The petitioners submitted that the Kerala Police have no authority to conduct investigation in the case and courts in India have no jurisdiction as the incident occurred beyond its territorial waters

Kochi: Questioning the jurisdiction of Indian courts and police, the Italian government and two naval guards of an oil tanker today moved the Kerala High Court seeking quashing of the first information report (FIR) charging the marines with murder of two fishermen while firing from the ship off the state coast, reports PTI.

As the diplomatic row between the countries continued since the 15th February incident, Italian Consul General in Mumbai Gian Paolo Cutillo and the two accused—Latore Massimiliano and Salvatore Girone—filed the petition seeking to quash the FIR registered by Kollam police in Kerala.

The petitioners submitted that the Kerala Police have no authority to conduct investigation in the case and courts in India have no jurisdiction as the incident occurred beyond its territorial waters.

The marines, suspected to have shot dead the fishermen, took the legal recourse two days after they were arrested by the state police capping four days of hectic negotiations between Indian and Italian officials on the issue of submitting them to Indian authorities.

Italy has been maintaining that the incident occurred outside Indian territorial waters and the marines’ action was taken assuming the fishing vessel to be carrying pirates.

In a related development, the court admitted a petition by the family of one of the deceased fishermen seeking Rs1 crore compensation and directed the owners of Italian vessel Enrica Lexie to furnish a bank guarantee of Rs25 lakh.

Justice Harun-UL-Rasheed admitted the petition by Doramma Valentine, wife of Valentine alias Jelstine (45), and issued notices to the ship owners, accused, and Cochin Port authorities.

The high court directed the port authorities to ensure that the ship is arrested in the port till the bank guarantee was furnished.

Ms Valentine’s counsel insisted on a bank guarantee for Rs1 crore but the court turned it down and limited it to Rs25 lakh.
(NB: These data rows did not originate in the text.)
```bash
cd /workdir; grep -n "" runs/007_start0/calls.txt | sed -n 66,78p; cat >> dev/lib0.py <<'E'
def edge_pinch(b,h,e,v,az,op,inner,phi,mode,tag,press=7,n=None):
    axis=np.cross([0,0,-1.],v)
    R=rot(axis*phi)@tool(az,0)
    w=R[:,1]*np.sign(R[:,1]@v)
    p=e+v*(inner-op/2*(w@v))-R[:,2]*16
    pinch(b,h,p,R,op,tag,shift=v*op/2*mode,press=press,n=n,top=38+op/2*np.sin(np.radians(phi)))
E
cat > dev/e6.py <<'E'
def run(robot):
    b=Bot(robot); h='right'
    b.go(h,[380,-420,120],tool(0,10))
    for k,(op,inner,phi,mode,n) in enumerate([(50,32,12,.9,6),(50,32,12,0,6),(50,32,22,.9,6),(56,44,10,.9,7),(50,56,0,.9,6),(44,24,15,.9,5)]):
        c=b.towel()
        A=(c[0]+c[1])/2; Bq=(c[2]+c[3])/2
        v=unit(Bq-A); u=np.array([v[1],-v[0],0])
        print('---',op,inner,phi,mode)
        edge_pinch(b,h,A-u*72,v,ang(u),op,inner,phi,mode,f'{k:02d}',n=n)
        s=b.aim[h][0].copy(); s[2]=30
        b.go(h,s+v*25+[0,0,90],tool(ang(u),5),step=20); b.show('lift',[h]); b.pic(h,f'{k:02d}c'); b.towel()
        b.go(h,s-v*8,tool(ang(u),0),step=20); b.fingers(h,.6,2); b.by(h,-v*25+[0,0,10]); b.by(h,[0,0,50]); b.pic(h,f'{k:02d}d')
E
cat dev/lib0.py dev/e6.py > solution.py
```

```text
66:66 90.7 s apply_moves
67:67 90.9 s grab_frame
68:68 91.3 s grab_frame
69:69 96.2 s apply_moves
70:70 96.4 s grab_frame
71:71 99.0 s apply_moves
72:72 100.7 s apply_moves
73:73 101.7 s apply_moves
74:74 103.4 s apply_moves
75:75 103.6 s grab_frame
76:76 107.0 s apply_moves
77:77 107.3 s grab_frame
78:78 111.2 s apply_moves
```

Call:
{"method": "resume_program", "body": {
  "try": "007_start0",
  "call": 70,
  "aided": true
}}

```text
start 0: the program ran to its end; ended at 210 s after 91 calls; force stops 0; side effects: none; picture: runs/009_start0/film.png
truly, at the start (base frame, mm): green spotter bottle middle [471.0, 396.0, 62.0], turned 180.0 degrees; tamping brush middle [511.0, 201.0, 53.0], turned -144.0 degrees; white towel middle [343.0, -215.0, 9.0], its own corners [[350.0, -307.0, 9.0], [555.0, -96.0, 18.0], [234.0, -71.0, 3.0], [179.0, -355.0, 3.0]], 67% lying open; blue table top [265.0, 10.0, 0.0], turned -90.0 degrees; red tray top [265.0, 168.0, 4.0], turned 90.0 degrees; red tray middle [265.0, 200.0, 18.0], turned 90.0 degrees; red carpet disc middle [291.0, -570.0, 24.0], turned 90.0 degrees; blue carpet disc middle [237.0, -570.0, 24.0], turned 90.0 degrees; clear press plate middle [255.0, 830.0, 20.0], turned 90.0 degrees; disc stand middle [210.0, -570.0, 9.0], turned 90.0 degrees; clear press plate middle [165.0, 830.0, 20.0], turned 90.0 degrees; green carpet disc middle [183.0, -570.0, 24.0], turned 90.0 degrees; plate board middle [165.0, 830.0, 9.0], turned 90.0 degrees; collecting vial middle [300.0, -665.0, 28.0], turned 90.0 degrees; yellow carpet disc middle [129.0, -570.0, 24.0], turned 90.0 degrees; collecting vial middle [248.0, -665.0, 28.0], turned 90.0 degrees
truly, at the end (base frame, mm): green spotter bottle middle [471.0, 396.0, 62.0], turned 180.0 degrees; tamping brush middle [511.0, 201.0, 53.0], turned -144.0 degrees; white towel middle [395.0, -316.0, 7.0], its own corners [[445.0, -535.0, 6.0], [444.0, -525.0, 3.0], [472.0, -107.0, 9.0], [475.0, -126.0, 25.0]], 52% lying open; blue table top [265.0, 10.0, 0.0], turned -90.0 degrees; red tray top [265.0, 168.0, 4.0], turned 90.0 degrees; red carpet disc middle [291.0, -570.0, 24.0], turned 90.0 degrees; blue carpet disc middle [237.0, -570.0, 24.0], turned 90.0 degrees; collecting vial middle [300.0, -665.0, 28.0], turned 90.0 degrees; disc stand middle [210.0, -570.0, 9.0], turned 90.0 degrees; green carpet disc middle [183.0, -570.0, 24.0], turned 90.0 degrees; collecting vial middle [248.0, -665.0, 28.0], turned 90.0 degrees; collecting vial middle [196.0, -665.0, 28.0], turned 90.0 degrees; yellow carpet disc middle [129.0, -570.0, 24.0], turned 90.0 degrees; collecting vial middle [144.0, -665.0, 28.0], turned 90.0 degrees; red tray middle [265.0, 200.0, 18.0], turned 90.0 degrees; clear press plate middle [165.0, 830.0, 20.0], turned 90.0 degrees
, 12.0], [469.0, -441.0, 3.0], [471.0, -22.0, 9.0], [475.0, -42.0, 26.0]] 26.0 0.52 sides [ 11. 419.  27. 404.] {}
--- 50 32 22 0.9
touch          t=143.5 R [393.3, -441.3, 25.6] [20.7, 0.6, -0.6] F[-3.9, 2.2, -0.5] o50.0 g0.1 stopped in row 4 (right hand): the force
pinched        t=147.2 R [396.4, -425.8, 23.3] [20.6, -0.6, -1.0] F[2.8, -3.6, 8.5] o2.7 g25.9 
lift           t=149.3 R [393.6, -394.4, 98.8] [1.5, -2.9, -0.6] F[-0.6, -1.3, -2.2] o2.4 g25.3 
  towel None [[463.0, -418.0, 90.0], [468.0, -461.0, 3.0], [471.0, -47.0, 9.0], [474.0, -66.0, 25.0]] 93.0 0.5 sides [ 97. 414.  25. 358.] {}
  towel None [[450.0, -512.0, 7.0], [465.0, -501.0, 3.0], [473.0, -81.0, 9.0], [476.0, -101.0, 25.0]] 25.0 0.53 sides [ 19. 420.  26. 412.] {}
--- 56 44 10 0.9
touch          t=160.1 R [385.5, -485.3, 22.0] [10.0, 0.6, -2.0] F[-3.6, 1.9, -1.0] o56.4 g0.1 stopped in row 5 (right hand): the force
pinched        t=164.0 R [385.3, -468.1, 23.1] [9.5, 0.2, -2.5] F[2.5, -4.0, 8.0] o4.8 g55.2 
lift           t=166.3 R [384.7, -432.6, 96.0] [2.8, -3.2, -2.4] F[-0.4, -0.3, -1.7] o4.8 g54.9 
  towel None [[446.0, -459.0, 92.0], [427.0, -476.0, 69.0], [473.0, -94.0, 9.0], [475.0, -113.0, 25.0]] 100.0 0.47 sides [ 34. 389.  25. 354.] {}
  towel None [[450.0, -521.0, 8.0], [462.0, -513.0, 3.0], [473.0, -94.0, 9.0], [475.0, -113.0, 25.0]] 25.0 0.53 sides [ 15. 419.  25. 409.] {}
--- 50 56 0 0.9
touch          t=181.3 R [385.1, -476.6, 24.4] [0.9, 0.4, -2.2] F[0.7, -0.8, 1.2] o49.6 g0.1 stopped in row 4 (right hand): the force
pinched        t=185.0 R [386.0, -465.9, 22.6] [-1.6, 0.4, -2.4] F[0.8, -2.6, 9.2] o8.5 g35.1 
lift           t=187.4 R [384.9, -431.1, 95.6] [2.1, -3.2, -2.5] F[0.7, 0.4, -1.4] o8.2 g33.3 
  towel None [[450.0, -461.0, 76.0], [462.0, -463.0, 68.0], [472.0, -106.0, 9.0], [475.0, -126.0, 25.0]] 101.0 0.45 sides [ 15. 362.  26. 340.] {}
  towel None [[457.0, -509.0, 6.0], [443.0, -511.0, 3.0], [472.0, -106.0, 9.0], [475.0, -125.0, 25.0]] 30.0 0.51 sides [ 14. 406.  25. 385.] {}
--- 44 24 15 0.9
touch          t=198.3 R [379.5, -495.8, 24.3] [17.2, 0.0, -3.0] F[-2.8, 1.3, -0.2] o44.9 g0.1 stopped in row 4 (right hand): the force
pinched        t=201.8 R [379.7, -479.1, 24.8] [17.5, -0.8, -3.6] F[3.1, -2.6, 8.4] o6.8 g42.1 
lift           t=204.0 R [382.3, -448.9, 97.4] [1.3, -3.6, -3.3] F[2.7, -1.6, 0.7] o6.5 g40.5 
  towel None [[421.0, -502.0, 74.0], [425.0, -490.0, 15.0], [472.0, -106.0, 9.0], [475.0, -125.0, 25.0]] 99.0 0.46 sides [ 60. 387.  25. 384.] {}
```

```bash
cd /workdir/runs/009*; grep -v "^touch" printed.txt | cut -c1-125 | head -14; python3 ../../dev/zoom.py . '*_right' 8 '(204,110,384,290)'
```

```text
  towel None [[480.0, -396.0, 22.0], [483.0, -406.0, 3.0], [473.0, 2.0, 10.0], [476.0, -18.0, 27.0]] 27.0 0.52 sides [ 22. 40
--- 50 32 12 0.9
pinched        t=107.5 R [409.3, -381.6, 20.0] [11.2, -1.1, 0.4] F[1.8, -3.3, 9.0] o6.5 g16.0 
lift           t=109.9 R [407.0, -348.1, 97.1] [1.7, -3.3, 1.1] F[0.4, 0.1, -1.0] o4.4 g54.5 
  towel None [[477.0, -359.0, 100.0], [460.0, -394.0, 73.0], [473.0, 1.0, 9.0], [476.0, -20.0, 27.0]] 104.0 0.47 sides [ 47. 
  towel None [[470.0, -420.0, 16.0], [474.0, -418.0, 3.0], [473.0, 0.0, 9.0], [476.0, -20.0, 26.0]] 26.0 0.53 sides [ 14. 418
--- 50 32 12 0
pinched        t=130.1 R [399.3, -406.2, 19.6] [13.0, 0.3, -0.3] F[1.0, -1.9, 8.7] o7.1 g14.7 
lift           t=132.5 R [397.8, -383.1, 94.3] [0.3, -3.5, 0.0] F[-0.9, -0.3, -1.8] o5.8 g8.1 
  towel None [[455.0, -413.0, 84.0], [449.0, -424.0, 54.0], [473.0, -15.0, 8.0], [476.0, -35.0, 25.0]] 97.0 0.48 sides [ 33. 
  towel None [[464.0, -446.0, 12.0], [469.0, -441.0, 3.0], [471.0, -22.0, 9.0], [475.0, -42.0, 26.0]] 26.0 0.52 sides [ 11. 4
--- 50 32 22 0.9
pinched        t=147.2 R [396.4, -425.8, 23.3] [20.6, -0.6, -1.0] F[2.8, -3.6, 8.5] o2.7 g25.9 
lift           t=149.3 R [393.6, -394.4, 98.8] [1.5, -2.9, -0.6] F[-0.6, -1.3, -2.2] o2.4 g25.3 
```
He complained that the in the eyes of the ship owners, Indian citizen will not have much value.

The petitioner, who sought the compensation from the ship’s owners, captain and the two marines, had submitted she did not have Rs8,18,400 to pay as court fees required under section 22 of the Kerala Court Fee and Suit Valuation Act and should be declared as pauper.

The shipping company objected to the petitioner’s plea to waive the stamp duty after declaring them as pauper.

Ms Valentine also filed an application seeking exemption from appearing in the court to present the petition.

The petitioner’s counsel informed the court that the last rites of her husband were underway and the family was in a state of shock and was not in a position to appear today.

The ship owners’ counsel contended that they had to pay Rs30 lakh per day for three days as demurrage charges to the port.

The vessel is berthed in the outer port area with the Coast Guard and police keeping a close watch.